Unacceptable Risk: Agreeing to be financial guarantors could place a significant strain on school districts, many of which are already struggling and none of which can confidently project their financial condition throughout the coming 30-35 years.

Lessons from Past Projects: In 2018, Sonoma State University poured $42 million into the 92-unit Marina Crossing Apartments, which were intended to provide housing for income-eligible employees. Since then Marina Crossing has struggled financially due to high rental rates necessary to cover the development’s cost and a living situation that was unappealing to faculty and staff. With early vacancies at 85%, the project had to open to the public in order to fill units. There have been ongoing vacancies and less than 20% of the units are occupied by university employees today. The resultant losses contributed to recent, major budget cuts university-wide.
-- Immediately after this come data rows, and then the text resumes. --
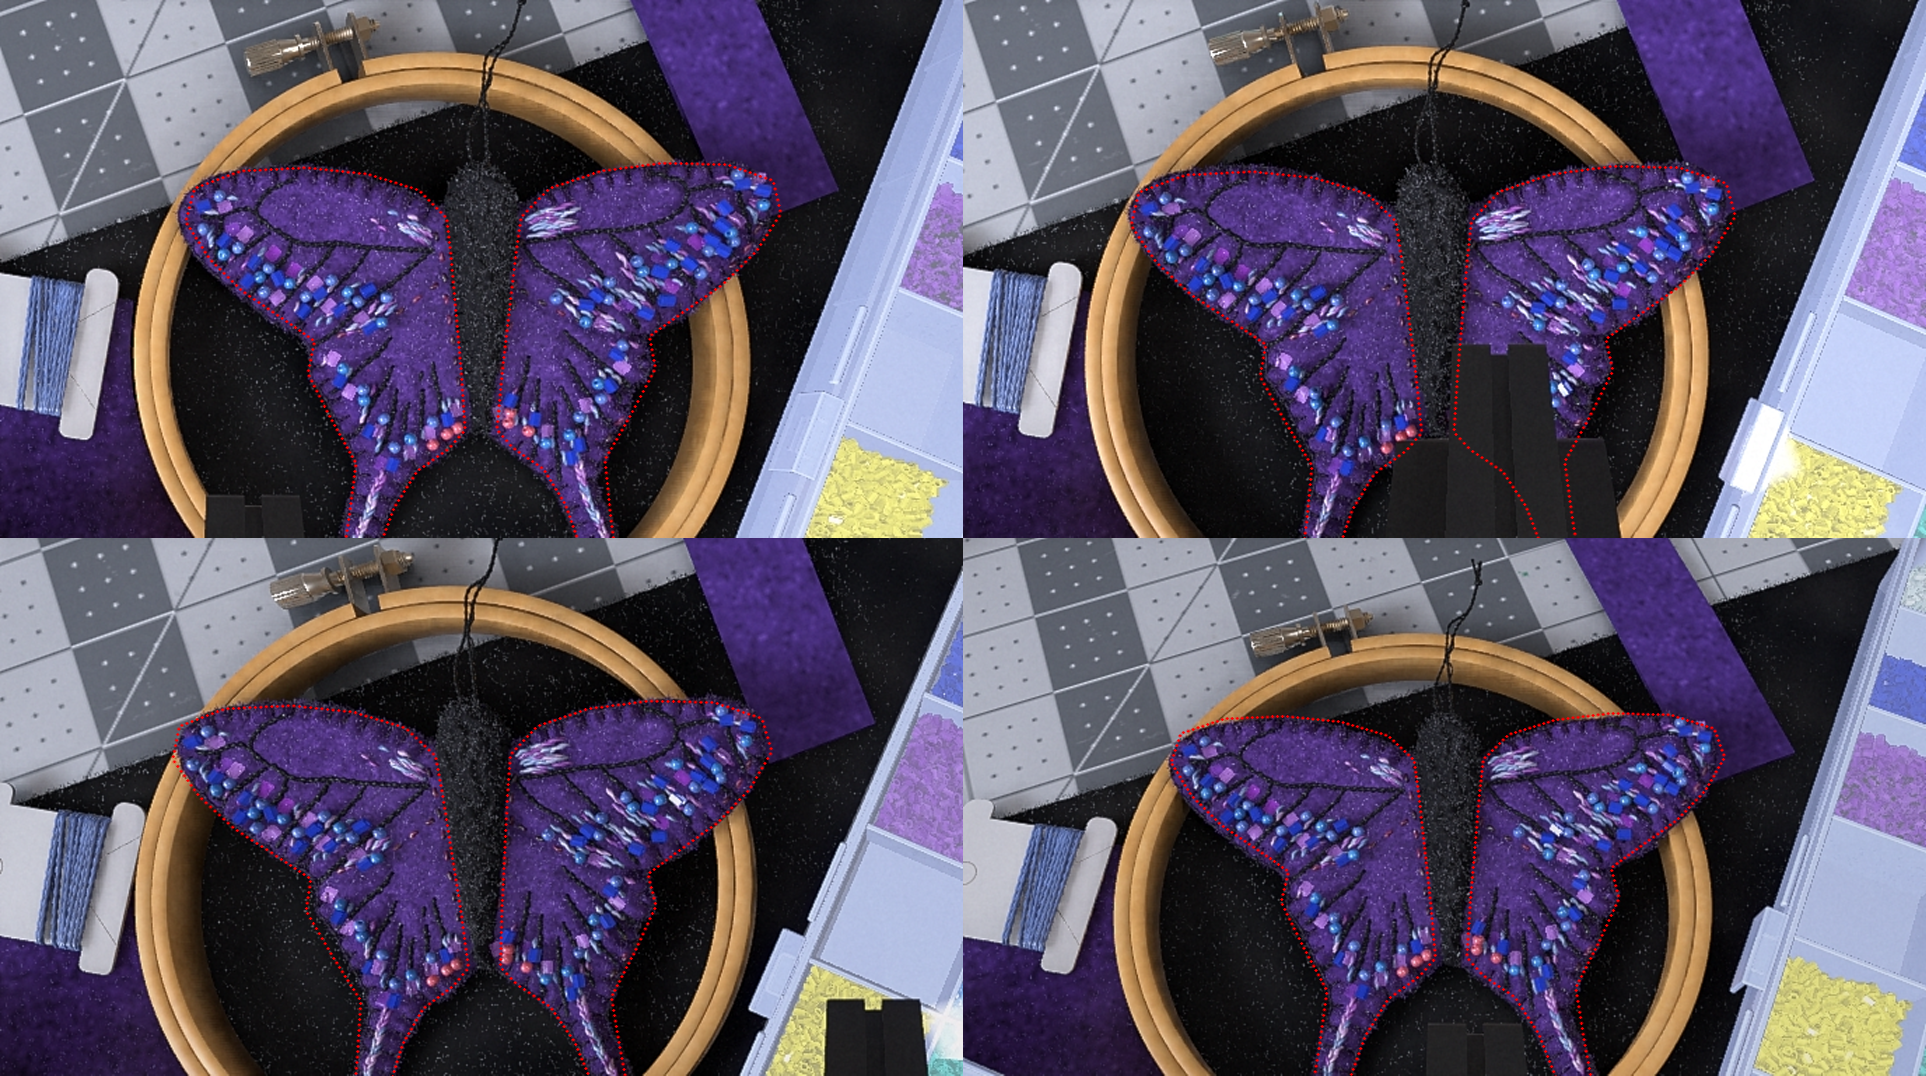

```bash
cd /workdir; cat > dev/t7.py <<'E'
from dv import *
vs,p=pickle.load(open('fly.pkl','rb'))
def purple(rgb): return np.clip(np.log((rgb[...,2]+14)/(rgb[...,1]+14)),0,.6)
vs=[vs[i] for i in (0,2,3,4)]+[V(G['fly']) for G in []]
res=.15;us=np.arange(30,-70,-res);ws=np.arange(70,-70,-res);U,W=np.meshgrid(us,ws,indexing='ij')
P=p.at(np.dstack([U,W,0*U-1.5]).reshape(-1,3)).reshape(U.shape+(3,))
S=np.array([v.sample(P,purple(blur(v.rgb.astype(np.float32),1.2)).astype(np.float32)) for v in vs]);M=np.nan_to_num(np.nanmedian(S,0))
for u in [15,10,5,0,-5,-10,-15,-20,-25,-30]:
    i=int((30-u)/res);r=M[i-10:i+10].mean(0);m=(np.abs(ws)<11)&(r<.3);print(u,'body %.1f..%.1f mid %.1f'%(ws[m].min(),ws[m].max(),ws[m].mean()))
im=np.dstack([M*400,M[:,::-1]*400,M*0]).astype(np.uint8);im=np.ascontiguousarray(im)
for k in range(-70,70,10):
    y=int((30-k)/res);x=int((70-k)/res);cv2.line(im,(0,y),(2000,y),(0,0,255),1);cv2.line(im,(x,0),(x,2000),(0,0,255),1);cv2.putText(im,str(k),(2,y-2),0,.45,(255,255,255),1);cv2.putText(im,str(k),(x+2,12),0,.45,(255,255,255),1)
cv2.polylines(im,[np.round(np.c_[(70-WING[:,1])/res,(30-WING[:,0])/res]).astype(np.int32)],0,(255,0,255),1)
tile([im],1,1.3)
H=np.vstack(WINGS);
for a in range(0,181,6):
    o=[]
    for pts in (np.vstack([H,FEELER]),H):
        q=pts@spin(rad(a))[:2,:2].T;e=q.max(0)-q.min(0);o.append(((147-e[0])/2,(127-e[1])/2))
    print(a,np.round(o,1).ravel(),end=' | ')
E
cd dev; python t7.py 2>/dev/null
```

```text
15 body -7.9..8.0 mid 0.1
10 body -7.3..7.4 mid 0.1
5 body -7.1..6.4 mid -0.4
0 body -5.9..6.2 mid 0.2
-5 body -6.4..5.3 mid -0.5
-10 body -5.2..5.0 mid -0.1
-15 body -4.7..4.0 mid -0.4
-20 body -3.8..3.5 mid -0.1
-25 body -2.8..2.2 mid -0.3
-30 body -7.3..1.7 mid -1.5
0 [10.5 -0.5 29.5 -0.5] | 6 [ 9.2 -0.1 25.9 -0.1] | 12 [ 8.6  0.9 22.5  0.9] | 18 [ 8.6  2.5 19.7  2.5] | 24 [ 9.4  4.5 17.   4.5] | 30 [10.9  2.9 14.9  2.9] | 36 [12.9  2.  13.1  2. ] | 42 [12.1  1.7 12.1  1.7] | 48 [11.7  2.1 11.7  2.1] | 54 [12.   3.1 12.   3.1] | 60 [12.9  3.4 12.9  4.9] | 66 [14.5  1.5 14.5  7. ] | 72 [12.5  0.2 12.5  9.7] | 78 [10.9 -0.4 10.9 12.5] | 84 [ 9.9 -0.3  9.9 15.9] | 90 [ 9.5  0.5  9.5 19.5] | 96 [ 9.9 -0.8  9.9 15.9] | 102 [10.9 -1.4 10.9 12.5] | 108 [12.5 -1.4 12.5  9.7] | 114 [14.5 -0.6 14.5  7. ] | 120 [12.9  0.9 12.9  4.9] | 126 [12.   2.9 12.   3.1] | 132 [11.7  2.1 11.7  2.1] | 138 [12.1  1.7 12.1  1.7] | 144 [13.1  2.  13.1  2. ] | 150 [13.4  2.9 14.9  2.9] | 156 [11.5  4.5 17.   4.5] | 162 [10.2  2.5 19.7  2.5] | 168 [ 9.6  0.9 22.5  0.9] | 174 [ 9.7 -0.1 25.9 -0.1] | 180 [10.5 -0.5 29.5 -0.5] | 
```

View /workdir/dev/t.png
The 342-unit Serenity at Larkspur project was intended to provide more affordable middle-income housing. Besides being hammered by an eviction moratorium during the pandemic and significant continuing nonpayment of rents, Serenity is currently unable to fill its apartments with income-qualified tenants willing and able to pay the assigned rent. Serenity is now failing to meet its required debt payments while filling nearly half the apartments with higher income tenants who benefit from taxpayer-subsidized rents; another 10% remain vacant.

Recommendation: To protect Marin County school districts from undue financial strain and uncertainty, the Coalition of Sensible Taxpayers recommends that all Marin County School Districts opt out of the current Village at Oak Hill proposal and any future proposal that requires them to assume housing-related financial risk.